Nach gut 130 km waren wir in O‘thal am Fuße des Fichtelbergs. Während die ausdauernde Gruppe schon im Hotel duschte, ob warm oder kalt ist nicht bekannt, posierte Gruppe „Entspannt“ an einem erzgebirgischen Schwibbogen für ein paar Fotos.
Der Fichtelberg - zum greifen nah - entwickelte bei einigen Gästen so eine starke Anziehung, das sich doch tatsächlich drei wagemutige Pedaleure aufmachten und mit Guide Martin auf den höchsten Gipfel des sächsischen Erzgebirges bzw. der ehemaligen DDR strampelten. Eine Plusplusoption sozusagen. Die entspannte Gruppe also am Ende des Tages mit dem „härtesten“ Tagesprogramm oder vielleicht einfach nur entdeckungsfreudig unterwegs und in weißer Voraussicht den Fichtelberg bei Trockenheit und mit Aussicht erlebt zu haben!?
Wer weiß - alle kamen auf ihre Kosten. Die Sonne des ersten Tages erzeugte nicht nur bei Martin einen ordentlichen Sonnenbrand am Abend, der mit reichlich kalten Wasser gut gekühlt musste (Achtung, das ist die Überleitung zur Etappe 2).
Die Klassiker des Erzgebirges standen heute auf dem Programm und realistisch genug haben wir bei der vorabendlichen Etappenbesprechung mit offenen Karten gespielt. „Es wird auf unser zweiten Etappe durch das (H)Erzgebirge definitiv nass, sehr nass“. Die Frage ist nicht wo, sondern ab wann. Die Antwort gab es zum Frühstück. Pünktlich 7 Uhr öffnete der Himmel seine Schleusen und unsere 120 km lange Tagesetappenprofil durch das Westerzgebirge fiel nicht nur sprichwörtlich ins Wasser. Doch der abgespeckte Plan JK (Jachymov-Keilberg) greift und alle ziehen mit! Über Jachymov sausten wir in den Egergraben, die Schuhe saugten ordentlich Spritzwasser und die Straße entwickelte sich zu einem kleinen Bach.
Nass von unten, nass von oben. Herrlich komisch, wenn man sich den Naturgewalten so ergeben muss. Getoppt nur durch einen Plattfuß, der in dieser misslichen Lage in der nasskalten Abfahrt noch dazu kam. Timo staunte aber nicht schlecht, was die quäldich-Guide-Pumpe leisten kann. Ganze 8,5 bar in Windeseile. Weiter ging‘s bergab bis in den Egergraben, für gut zwei Kilometer auf die autobahnähnliche Europastraße und dann ebenso konstraststark in den einsamen Keilberganstieg. Schmale Straße, kein Verkehr. Ein 1000 Höhenmeter Anstieg und das bei uns im Mittelgebirge. Definitiv ausreichend, um wieder warm zu werden, nur nicht mehr trocken.

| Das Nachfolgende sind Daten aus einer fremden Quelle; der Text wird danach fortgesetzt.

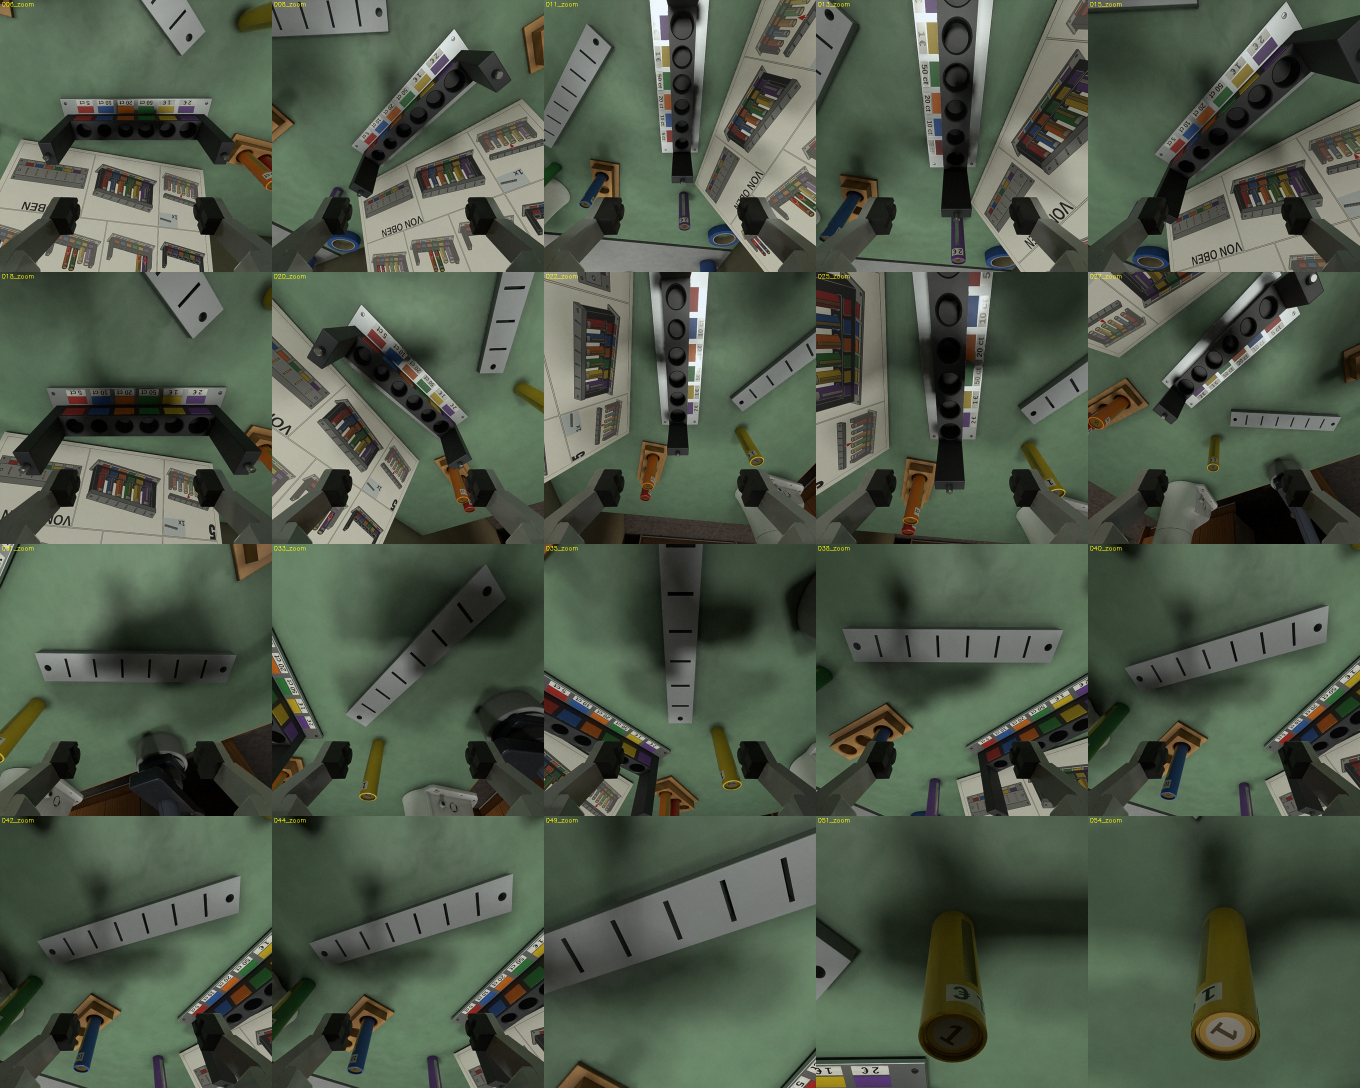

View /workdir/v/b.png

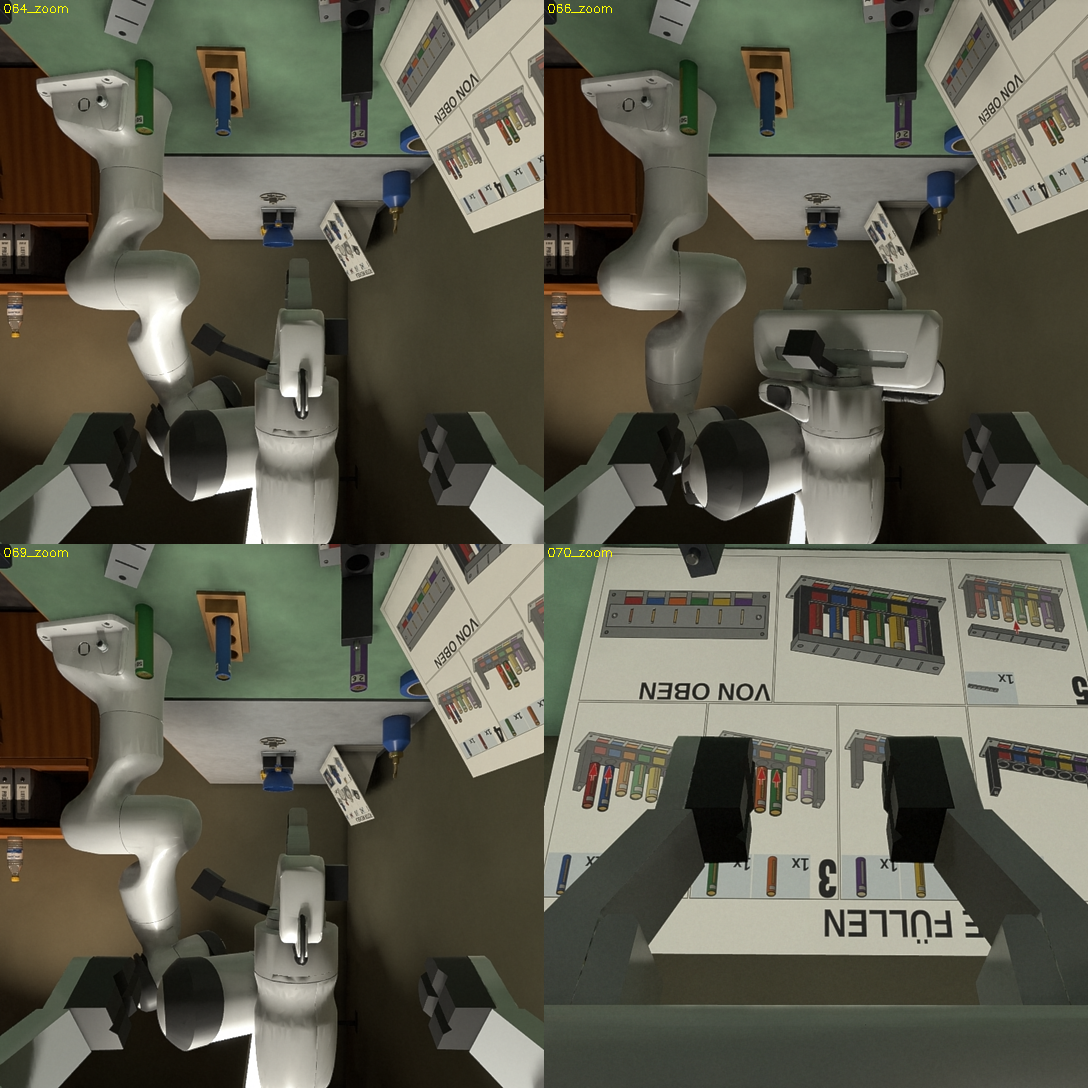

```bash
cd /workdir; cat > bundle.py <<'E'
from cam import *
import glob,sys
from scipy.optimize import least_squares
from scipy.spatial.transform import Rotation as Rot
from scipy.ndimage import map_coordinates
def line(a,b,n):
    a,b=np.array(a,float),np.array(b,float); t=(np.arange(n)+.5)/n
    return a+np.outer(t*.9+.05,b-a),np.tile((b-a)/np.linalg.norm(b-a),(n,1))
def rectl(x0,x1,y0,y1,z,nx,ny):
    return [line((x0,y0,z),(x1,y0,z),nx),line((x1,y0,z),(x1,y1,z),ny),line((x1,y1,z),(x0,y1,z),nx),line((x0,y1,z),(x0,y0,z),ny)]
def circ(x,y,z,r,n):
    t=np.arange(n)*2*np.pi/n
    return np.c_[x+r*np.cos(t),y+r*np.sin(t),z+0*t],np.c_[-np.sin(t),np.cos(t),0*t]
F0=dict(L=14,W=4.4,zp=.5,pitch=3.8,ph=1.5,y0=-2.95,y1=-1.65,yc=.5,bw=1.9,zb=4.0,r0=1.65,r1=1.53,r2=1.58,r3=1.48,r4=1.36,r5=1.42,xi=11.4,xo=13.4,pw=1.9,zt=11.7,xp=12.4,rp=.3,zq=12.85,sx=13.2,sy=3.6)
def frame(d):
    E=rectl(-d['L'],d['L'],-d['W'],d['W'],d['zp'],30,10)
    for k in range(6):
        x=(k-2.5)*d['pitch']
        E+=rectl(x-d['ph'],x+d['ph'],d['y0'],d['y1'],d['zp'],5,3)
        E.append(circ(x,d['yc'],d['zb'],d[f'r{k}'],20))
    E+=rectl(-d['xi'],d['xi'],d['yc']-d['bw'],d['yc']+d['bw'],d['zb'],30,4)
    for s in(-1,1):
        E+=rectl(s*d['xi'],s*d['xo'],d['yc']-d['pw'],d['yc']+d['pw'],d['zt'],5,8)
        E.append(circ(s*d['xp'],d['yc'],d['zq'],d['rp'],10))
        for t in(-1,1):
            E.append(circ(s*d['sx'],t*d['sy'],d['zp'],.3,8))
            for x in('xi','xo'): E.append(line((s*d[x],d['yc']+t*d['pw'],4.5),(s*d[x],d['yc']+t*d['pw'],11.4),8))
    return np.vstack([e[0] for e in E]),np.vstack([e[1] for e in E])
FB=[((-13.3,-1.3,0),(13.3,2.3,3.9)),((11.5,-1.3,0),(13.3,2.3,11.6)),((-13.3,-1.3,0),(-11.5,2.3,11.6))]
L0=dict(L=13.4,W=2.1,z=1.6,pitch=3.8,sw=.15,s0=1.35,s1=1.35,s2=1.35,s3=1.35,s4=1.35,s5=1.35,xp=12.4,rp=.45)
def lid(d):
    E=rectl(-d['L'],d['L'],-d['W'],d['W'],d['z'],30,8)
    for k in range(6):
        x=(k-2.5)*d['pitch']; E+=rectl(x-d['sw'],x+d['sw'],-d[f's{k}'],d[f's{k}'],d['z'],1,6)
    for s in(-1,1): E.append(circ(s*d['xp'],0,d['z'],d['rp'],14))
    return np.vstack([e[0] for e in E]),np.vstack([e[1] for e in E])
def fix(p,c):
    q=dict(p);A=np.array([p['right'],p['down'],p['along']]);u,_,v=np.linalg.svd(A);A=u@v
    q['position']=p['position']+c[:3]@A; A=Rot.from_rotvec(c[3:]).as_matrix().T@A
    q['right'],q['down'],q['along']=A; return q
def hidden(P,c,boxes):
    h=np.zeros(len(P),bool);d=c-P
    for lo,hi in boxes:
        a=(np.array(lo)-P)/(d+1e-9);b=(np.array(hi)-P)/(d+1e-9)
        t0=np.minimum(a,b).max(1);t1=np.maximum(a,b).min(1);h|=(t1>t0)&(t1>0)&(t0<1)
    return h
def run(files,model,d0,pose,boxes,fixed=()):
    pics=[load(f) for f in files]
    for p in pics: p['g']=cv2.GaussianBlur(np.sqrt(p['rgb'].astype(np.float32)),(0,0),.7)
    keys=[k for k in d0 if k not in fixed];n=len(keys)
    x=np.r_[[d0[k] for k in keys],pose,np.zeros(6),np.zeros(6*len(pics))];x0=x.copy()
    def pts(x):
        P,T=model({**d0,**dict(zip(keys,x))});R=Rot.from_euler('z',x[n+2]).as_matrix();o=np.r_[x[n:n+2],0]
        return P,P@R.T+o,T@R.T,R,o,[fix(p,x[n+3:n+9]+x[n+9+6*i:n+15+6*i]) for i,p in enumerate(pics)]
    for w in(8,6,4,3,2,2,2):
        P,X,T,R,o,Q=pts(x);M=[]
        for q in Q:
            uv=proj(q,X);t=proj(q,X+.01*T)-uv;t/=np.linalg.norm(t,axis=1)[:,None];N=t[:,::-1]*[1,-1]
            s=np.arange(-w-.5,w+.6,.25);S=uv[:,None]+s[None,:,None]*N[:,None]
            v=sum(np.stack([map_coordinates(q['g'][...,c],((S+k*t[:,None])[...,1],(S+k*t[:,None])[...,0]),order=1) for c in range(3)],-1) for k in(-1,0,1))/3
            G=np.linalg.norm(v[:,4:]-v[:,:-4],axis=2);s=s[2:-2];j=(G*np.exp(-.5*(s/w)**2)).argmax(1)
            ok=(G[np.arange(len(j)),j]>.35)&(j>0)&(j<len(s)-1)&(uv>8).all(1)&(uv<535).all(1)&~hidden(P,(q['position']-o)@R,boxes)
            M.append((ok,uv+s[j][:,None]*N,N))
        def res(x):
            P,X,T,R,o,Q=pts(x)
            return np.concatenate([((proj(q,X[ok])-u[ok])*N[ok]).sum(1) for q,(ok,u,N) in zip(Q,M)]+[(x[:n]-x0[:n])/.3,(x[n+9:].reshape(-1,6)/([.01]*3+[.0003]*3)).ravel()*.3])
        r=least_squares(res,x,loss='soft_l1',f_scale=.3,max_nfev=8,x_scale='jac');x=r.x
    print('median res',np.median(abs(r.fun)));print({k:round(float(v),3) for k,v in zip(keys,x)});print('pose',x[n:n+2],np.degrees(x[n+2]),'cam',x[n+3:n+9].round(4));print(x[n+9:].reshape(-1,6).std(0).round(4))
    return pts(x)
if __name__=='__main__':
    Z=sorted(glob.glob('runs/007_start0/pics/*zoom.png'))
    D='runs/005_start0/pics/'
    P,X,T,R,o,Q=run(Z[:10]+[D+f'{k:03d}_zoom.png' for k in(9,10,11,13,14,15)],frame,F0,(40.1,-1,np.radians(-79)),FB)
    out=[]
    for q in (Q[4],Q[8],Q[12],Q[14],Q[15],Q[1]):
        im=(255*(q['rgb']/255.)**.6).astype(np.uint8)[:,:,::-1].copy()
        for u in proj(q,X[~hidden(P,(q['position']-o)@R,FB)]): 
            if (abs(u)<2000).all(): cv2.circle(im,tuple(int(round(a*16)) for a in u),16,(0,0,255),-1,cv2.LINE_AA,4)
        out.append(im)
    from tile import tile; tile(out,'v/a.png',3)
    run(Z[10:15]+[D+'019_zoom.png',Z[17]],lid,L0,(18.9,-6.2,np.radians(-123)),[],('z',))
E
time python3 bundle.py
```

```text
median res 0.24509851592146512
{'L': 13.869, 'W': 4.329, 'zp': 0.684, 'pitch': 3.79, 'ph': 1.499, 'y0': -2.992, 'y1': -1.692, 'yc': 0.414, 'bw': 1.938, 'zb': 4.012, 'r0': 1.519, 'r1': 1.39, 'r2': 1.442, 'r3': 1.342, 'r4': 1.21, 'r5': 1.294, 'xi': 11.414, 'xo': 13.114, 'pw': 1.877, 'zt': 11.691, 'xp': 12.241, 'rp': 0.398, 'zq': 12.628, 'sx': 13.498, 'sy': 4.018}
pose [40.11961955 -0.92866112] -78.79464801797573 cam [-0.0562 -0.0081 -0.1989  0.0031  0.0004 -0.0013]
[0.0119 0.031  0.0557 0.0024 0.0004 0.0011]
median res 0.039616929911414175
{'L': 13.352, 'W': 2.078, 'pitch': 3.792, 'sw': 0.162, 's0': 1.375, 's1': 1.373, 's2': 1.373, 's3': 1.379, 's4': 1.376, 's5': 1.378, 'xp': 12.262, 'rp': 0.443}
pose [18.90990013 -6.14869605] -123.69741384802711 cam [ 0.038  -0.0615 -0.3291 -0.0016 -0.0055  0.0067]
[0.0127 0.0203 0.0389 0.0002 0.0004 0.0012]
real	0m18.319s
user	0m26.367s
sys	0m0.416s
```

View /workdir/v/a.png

Die Belohnung auf dem nebligen Keilberg war die Einkehr im Gipfelrestaurant mit Palatschinken, Kartoffelsuppe, Knödel und Gulasch. Als sportliches Dessert noch der kurze Abstecher zum Fichtelberg - zumindest für einige und auch unseren ältesten und tapferen Mann in der Gruppe. Am Ende der Etappe hatte jeder 50 bis 60 Tageskilometer und um die 1300 Höhenmetern in den Beinen. Bei allen Zufriedenheit, das beste aus dem verregneten Tag gemacht zu haben.